This chapter reviews the various approaches used to impart biofunctionality to SPR interfaces and structures and hence transforming them into biosensors. In fact, the technique of SPR becomes only interesting when the metallic film supporting the propagation of the plasmons is chemically modified. While bioreceptors can be physisorbed onto the sensor surface, covalent attachment is often preferred, as it provides strong and stable
binding of the receptor to the SPR surface. This allows consequently easy regeneration of the sensor interface using conditions, which can remove the analyte from the surface, but not the attached ligand itself.
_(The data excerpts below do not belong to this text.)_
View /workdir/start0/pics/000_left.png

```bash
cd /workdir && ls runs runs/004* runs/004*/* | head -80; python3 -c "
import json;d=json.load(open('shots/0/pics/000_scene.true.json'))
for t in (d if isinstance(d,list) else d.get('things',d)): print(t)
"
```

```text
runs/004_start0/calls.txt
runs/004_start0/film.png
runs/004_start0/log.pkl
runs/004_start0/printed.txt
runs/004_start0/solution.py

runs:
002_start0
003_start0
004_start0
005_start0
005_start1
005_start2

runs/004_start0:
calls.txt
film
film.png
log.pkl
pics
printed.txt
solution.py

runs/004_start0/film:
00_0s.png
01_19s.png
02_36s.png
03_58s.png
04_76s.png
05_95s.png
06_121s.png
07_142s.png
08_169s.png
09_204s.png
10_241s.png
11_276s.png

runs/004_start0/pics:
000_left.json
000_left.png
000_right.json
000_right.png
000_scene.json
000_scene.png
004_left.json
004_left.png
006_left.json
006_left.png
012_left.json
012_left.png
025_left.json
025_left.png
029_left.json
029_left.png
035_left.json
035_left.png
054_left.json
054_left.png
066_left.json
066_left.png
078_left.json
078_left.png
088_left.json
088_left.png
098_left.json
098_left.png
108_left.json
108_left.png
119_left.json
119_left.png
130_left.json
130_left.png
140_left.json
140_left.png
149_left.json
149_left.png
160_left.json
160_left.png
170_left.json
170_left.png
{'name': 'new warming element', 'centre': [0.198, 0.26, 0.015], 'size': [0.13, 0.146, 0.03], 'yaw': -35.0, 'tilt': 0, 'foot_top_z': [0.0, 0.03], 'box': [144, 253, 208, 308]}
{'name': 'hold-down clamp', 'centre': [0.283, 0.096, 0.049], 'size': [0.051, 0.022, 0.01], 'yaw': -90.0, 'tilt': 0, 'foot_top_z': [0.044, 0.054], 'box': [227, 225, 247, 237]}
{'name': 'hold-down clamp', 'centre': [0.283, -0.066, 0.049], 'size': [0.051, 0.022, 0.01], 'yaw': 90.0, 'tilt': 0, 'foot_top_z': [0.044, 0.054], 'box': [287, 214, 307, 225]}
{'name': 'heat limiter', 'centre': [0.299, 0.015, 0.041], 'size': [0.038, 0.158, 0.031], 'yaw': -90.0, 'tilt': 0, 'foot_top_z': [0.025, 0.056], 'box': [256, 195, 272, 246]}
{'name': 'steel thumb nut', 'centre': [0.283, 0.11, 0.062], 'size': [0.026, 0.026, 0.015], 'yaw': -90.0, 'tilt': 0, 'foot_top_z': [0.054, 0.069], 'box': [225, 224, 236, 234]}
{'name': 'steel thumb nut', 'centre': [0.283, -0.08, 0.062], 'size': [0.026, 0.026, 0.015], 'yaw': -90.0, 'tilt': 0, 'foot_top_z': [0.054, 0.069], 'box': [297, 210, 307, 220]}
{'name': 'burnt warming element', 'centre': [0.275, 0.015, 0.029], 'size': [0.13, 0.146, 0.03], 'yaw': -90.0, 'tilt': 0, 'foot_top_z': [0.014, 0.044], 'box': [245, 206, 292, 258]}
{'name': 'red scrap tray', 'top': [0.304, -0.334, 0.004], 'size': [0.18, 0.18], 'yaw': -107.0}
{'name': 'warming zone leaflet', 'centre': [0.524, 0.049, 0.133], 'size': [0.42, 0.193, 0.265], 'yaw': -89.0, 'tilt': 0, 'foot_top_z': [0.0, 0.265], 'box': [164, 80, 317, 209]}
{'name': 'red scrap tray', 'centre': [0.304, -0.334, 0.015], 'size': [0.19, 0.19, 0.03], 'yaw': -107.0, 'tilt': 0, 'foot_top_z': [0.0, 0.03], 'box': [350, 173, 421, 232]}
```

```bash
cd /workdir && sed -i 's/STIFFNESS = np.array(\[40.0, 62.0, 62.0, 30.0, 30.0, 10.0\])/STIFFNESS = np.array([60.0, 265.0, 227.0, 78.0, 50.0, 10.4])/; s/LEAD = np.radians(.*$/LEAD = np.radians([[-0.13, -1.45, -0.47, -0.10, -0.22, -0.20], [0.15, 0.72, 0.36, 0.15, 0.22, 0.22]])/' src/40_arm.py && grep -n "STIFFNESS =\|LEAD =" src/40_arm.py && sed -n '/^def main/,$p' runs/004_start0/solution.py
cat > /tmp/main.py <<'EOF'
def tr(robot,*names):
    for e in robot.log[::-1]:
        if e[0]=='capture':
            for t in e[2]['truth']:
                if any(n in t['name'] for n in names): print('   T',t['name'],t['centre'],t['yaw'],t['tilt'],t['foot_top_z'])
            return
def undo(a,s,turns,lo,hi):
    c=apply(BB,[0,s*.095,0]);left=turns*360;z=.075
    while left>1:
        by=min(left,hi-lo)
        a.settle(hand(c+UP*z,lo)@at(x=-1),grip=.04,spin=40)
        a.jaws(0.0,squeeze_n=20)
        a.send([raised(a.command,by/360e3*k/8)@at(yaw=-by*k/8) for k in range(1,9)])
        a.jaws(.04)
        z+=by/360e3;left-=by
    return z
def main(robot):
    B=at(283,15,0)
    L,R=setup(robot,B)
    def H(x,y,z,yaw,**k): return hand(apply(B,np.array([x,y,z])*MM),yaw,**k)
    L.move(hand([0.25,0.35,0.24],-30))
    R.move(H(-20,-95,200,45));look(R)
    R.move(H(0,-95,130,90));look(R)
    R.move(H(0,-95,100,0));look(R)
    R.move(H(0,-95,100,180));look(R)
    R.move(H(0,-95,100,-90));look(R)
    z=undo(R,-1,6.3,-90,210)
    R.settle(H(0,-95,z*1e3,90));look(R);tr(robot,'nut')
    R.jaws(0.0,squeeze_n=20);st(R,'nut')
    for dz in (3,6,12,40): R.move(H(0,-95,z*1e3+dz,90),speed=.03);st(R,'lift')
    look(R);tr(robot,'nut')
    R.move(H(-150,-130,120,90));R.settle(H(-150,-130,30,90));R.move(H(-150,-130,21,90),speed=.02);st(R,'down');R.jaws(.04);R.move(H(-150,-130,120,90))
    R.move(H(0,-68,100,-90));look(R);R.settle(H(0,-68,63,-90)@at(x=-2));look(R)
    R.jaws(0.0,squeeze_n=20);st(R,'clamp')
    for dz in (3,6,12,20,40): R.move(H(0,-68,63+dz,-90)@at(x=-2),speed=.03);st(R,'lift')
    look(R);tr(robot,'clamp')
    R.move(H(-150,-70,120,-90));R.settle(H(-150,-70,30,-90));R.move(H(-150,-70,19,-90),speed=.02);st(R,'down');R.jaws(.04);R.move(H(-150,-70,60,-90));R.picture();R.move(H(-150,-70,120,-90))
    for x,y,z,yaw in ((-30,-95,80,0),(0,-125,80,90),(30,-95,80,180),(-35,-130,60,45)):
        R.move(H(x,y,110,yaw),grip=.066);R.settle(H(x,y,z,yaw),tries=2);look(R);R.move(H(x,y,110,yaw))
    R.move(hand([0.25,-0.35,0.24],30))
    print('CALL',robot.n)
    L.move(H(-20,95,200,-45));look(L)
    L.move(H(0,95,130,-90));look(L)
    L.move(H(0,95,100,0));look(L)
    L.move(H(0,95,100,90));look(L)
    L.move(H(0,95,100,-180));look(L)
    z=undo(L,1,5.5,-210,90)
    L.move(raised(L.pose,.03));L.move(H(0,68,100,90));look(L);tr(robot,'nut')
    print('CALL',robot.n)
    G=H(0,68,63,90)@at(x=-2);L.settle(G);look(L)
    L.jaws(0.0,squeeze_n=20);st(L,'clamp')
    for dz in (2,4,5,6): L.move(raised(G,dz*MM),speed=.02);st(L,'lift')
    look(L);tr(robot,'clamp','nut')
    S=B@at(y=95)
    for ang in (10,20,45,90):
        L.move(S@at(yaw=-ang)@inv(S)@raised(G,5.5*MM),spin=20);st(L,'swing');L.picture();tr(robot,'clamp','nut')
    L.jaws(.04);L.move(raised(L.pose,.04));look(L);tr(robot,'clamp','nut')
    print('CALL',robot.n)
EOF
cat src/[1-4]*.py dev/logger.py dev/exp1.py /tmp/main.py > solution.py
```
The literature is rich in examples on the use of SPR. Advances in biology continue to reveal that cell-surface oligosaccharides play an essential role in the development and maintenance of all living systems and that they confer an exquisite level of structural and functional diversity characteristic of higher organisms [1, 2]. Despite the ubiquity and importance of carbohydrates in biology,
difficulties in the study of carbohydrate interactions have hindered the development of a mechanistic understanding of carbohydrate structure and function. The structural complexity of carbohydrates is one of the major obstacles. In addition, the binding affinities are typically weak in the 10-3 to 10-6 M range of dissociation constants, compared with antibody-antigen interactions (10-8 to 10-12 M). SPR technology has allowed answering several of open questions over the years.In this chapter, we focus on surface chemistry approaches developed for the fabrication of glycan-modified SPR interfaces.